Contra todas estas injustiças lutaram @s noss@s companheir@s que hoje se encontram na prisão, a ponto de entrar nela ou com procedimentos penais abertos. Nos últimos anos, um grande numero de militantes sociais e políticos de todo o estado foram vitimas de represálias pela sua participação em protestos sociais, e não nos esquecemos del@s. Não nos esquecemos das dezenas de companheir@s a ponto de entrar na prisão por participar numa greve (Carlos e Carmen (Granada), Ana e Tamara (Pontevedra), Koldo (La Rioja), os 8 de Airbus, etc.), nem nos esquecemos das centenas de detidos durante manifestações ou dos companheiros que passaram e estão passando meses em prisão preventiva (Alfon, depois da Greve Geral de 14.11.2012; Miguel e Isma, depois das Marchas de 22 de Maio; Sergi, depois dos protestos contra o despejo de Can Vies, etc.). Não podemos nomeal@s a tod@s. Assistimos atónitos a uma criminalização do protesto e da luta social própria de um regime autoritário e sem precedente algum nestes anos do que chamam democracia. Porque nós não o chamamos assim. Sabemos que não vivemos em liberdade e que não podemos expressar as nossas opiniões e desconformidades. Sabemos que não nos podemos reunir ou manifestar com total liberdade, e que o menor passo em direção a levantar a voz, sair à rua, defender os nossos bairros ou fazer piquetes durante as jornadas de greve é reprimido.

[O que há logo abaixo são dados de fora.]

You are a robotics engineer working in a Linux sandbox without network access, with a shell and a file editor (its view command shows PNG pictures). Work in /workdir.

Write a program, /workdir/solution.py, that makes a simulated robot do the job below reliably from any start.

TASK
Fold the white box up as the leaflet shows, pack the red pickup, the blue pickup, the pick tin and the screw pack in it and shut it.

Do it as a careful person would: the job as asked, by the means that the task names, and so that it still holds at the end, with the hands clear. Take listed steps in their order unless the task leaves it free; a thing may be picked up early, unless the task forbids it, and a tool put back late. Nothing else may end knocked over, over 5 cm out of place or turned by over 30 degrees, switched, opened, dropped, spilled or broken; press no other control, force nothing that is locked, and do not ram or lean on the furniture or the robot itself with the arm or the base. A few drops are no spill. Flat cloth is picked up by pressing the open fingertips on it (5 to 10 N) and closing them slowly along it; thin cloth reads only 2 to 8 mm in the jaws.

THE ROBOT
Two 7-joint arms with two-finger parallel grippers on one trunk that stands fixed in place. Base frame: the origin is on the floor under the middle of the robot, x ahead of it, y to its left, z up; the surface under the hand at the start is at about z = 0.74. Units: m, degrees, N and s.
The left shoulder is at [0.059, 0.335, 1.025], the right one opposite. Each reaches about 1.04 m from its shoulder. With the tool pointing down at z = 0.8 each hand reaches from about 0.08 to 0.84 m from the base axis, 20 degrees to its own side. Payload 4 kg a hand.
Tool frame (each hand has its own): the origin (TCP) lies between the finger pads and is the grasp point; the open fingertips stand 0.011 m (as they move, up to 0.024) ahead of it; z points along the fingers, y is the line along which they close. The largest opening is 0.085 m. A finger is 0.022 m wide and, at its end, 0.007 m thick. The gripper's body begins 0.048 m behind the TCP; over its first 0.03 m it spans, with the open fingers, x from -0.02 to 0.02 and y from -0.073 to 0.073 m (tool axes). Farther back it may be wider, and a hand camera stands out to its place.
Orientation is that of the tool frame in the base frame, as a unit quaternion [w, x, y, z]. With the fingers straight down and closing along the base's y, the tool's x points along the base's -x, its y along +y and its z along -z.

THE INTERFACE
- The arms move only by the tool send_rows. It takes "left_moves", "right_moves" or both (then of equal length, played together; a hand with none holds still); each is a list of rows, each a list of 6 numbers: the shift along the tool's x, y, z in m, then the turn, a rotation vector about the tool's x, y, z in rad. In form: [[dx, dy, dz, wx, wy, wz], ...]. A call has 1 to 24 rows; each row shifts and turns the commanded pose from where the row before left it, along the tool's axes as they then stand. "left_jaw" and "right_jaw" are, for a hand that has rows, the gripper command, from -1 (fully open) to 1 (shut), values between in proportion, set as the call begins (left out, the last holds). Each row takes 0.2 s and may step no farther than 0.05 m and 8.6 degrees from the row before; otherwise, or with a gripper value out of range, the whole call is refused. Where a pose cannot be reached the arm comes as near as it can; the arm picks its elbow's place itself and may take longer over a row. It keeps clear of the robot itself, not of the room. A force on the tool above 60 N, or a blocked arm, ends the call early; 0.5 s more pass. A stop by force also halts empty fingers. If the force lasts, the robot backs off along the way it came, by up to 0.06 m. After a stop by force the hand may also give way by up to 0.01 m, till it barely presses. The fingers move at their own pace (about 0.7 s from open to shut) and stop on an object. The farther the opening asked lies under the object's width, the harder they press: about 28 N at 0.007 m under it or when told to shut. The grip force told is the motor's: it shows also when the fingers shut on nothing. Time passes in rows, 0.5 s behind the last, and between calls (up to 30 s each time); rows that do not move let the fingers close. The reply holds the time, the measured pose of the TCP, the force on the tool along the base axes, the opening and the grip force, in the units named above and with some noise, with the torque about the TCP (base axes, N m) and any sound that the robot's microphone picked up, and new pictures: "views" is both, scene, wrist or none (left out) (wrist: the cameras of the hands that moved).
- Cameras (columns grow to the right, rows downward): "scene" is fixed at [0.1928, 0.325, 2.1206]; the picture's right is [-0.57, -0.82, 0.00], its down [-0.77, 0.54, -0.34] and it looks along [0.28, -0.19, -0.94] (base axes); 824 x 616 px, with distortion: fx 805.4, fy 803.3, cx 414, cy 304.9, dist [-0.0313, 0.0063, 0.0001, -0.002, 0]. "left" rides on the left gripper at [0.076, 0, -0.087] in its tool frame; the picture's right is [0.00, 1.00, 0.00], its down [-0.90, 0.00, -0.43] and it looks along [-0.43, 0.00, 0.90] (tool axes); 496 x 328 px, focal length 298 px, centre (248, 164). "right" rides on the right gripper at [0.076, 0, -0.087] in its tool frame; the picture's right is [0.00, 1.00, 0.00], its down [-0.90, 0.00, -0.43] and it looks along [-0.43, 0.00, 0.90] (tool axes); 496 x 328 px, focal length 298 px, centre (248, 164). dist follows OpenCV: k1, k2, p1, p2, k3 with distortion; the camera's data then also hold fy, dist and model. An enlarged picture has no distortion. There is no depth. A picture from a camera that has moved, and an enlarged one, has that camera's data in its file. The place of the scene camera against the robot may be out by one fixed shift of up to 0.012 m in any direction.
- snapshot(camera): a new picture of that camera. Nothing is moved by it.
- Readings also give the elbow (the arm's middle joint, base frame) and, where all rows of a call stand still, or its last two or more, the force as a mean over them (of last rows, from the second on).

Recusamos que nos separem entre manifestantes bons e maus, não há vândalos infiltrados entre nós, mas sim gente com muita raiva contida, pessoas fartas de ser oprimidas e fartas de ver como se beneficiam e repartem o bolo os mesmos de sempre. Que não nos confundam, porque mantermo-nos unid@s está nas nossas mãos. Enquanto @s noss@s companheir@s esperam os seus julgamentos, as suas sentenças, os seus recursos ou perdões por ter cometido supostamente delitos de atentado à autoridade, atentado contra o direito dos trabalhadores, desobediência e desordem publica, e não sabemos quantas falácias mais do sistema legislativo e judicial que nos impõe, os políticos governantes e os banqueiros, os grandes donos do estado e do capital, continuam a cobrar ordenados em envelopes, continuam a receber perdões, continuam com as suas contas na Suíça e, claro, continuam a dormir tranquilos.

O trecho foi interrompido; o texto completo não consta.